Mar 5, 2015
The Protestant scholar Paul Minear, in his book Images of the Church in the New Testament, identifies 96 ways of looking at the Church. Avery (later Cardinal) Dulles, S.J., (my one-time teacher) in his book Models of the Church shows how very important images are in understanding the Church.
Of all the images of the Church my favorite is the “Household of God.” The understanding of the Church as God’s household is rich in meaning, and it allows us to view the broad panorama of Christian life in a relatively simple, manageable, and eminently human manner.
Given the modern disposition to view society in great abstract, collectivist categories, the conception of the Church as a household has more than passing value. By its example, it can humanize cultures and reduce social alienation.
St. Paul may be regarded as the great exponent of the theology of God’s household. He writes to the Ephesians: “You are strangers and aliens no longer. No, you are fellow citizens of the saints and members of the household of God” (2:19).
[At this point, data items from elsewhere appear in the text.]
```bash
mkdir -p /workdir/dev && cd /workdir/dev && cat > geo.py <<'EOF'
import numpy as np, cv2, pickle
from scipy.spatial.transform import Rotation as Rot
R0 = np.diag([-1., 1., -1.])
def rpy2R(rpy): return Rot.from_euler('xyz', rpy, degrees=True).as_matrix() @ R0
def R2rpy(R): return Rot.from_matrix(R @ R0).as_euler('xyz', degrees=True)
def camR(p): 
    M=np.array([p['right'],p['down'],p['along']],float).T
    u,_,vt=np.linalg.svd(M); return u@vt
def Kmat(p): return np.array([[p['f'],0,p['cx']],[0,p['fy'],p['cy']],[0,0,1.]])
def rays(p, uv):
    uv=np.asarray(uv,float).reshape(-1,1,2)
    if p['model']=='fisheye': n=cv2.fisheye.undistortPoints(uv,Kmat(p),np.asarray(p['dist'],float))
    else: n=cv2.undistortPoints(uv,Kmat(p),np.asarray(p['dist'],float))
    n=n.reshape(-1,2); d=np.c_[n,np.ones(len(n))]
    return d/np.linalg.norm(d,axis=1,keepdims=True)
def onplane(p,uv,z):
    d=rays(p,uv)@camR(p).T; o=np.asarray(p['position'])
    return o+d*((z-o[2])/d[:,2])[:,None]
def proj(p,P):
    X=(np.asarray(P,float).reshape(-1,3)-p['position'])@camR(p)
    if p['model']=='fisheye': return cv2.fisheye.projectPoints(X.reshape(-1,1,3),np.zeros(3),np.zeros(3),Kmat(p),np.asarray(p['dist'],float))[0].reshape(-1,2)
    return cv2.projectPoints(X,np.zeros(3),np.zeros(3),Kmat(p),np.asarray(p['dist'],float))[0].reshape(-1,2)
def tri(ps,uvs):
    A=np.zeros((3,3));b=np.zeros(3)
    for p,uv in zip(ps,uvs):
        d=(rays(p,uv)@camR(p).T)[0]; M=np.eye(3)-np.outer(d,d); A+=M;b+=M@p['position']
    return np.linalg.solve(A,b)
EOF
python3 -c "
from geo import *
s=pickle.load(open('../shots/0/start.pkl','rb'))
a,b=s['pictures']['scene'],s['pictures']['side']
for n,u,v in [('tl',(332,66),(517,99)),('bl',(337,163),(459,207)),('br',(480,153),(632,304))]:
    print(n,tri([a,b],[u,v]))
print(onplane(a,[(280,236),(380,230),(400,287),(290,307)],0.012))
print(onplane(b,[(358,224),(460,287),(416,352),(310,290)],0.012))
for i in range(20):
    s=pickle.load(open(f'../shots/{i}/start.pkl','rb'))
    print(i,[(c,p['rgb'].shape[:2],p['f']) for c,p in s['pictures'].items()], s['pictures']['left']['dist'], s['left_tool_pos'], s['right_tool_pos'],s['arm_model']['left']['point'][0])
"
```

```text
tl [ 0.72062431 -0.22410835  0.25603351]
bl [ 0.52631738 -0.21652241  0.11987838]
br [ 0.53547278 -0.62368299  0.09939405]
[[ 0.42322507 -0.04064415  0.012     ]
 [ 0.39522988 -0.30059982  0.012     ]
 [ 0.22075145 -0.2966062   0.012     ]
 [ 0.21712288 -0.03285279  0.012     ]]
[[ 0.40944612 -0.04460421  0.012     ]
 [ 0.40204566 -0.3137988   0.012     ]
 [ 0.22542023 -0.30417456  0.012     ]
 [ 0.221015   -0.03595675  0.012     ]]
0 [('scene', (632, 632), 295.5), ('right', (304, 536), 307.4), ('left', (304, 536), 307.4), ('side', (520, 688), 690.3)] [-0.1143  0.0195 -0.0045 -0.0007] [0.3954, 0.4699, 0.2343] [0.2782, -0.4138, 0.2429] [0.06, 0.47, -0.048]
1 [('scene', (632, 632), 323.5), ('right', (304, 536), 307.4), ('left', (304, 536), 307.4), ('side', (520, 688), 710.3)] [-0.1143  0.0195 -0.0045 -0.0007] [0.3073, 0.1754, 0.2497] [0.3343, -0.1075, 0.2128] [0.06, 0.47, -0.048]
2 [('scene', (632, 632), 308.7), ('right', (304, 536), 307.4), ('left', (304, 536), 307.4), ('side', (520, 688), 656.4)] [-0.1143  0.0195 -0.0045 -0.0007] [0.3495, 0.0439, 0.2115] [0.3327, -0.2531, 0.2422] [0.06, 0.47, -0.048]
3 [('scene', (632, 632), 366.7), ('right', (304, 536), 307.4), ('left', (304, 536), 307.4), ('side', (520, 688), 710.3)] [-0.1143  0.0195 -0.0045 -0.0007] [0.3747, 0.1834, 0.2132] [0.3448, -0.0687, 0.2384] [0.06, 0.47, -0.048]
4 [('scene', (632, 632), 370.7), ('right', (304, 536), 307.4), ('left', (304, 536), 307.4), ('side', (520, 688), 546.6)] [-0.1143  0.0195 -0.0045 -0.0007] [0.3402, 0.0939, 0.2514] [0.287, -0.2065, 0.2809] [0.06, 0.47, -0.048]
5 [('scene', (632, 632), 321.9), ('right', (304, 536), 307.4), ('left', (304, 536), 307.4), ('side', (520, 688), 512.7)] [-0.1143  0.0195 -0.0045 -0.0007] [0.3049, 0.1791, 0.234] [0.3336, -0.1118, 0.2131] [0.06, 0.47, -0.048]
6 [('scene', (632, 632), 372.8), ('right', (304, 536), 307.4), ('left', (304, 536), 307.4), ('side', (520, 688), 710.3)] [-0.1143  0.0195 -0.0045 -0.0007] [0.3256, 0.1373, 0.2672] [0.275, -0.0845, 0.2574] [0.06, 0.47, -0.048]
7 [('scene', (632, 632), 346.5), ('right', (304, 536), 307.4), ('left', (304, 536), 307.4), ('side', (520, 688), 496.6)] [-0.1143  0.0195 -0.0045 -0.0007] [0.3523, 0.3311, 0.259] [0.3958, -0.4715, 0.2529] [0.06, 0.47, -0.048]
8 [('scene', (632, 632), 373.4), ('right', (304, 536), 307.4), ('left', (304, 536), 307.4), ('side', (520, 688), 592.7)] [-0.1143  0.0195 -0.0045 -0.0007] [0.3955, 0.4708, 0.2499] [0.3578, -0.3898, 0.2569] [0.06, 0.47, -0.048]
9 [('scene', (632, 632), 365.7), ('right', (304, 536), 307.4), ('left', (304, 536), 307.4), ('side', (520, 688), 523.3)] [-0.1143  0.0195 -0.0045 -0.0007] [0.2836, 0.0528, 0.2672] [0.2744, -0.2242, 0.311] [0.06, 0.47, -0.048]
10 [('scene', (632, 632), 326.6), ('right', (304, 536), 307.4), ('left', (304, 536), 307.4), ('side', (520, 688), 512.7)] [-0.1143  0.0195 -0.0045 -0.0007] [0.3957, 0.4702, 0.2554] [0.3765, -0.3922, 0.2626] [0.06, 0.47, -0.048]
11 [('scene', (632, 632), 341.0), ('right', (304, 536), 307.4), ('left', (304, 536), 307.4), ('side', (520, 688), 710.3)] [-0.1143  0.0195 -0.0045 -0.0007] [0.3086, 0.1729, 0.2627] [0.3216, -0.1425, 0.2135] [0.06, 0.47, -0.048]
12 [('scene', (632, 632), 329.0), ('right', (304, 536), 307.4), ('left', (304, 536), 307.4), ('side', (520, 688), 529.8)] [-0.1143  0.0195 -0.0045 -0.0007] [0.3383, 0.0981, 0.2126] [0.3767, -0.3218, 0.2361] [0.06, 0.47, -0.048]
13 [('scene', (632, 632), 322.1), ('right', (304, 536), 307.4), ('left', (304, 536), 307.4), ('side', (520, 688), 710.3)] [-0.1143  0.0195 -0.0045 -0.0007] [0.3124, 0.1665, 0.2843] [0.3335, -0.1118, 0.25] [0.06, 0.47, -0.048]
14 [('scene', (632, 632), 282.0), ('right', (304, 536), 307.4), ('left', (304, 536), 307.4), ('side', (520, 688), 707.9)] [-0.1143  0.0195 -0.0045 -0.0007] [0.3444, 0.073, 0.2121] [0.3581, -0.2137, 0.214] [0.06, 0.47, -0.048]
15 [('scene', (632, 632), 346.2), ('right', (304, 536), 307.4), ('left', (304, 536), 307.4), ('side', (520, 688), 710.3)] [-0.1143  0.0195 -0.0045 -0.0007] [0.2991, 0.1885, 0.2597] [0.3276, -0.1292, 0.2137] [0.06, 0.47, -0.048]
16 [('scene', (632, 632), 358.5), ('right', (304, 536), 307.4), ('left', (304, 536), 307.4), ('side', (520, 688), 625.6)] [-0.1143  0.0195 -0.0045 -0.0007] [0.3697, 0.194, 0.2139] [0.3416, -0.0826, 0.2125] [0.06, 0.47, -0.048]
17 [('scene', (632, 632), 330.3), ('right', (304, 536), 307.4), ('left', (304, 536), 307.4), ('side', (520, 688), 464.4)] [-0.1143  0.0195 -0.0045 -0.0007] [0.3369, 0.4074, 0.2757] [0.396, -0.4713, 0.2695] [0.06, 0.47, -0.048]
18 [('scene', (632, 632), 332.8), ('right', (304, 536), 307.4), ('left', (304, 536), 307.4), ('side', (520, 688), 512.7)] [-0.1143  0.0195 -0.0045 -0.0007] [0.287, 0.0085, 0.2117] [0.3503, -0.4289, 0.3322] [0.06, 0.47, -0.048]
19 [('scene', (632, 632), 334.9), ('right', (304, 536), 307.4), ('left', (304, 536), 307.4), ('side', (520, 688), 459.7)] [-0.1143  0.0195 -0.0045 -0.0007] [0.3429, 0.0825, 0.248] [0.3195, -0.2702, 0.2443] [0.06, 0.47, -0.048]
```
Paul’s letters are full of concern for the good order of the Christian household. His preaching is about sisterhood and brotherhood, about sharing burdens and respecting the common life, about hospitality and treating strangers as relatives.
For Paul, the basic qualification of a bishop is that he be a good household manager, and of the deacon that he be a dedicated table servant. And, in Corinth, at least, Paul saw the need to teach good table manners and sociability.
Not only in Paul, but throughout the New Testament the Church and salvation are spoken about in terms drawn from family life. God is Father and we are his children. One of the most notable images of sin and reconciliation is familial: the Prodigal Son leaving home, and then returning to a father’s warm welcome.
The early Christian writers made much of the mothering task of the Church. Baptism is the womb that gives us new brothers and sisters. At the Table of the Lord, the Church, like a good mother, feeds us. She teaches us, heals us, consoles us – and occasionally throws us out of the house until we get our acts together! Wedded to the heavenly bridegroom, she prepares us for the eternal feast and the endless play of the children of God.
The image of the Church as a household allows a familial view of the divine/human and the human/human relationships. It enables us to see Church history as family history and former generations as our spiritual ancestors.
Viewing the Church as God’s household presents a view of modern tensions, squabbles, and disagreements in the Church as, in all families, generally unavoidable, but capable of resolution. Above all, it invites recognition of the enormous resiliency and buoyancy of the Christian family.
Finally, the image of the Church as a household acts as a helpful antidote to the modern heresy that we are all self-made people, all rugged individuals who can pull ourselves – even in matters of faith – up by our boot-straps. We need the Christian community to direct and shape our lives.
There are, as Minear points out, many similar images of the Church: the Church as the Body of Christ and the People of God (favorite images of Vatican II), a nation, a race. These images are never mutually exclusive (unless one feeds them into a computer!). Each highlights important features of the Church and of Christian discipleship. Yet no one image ever exhausts the richness of Christian life.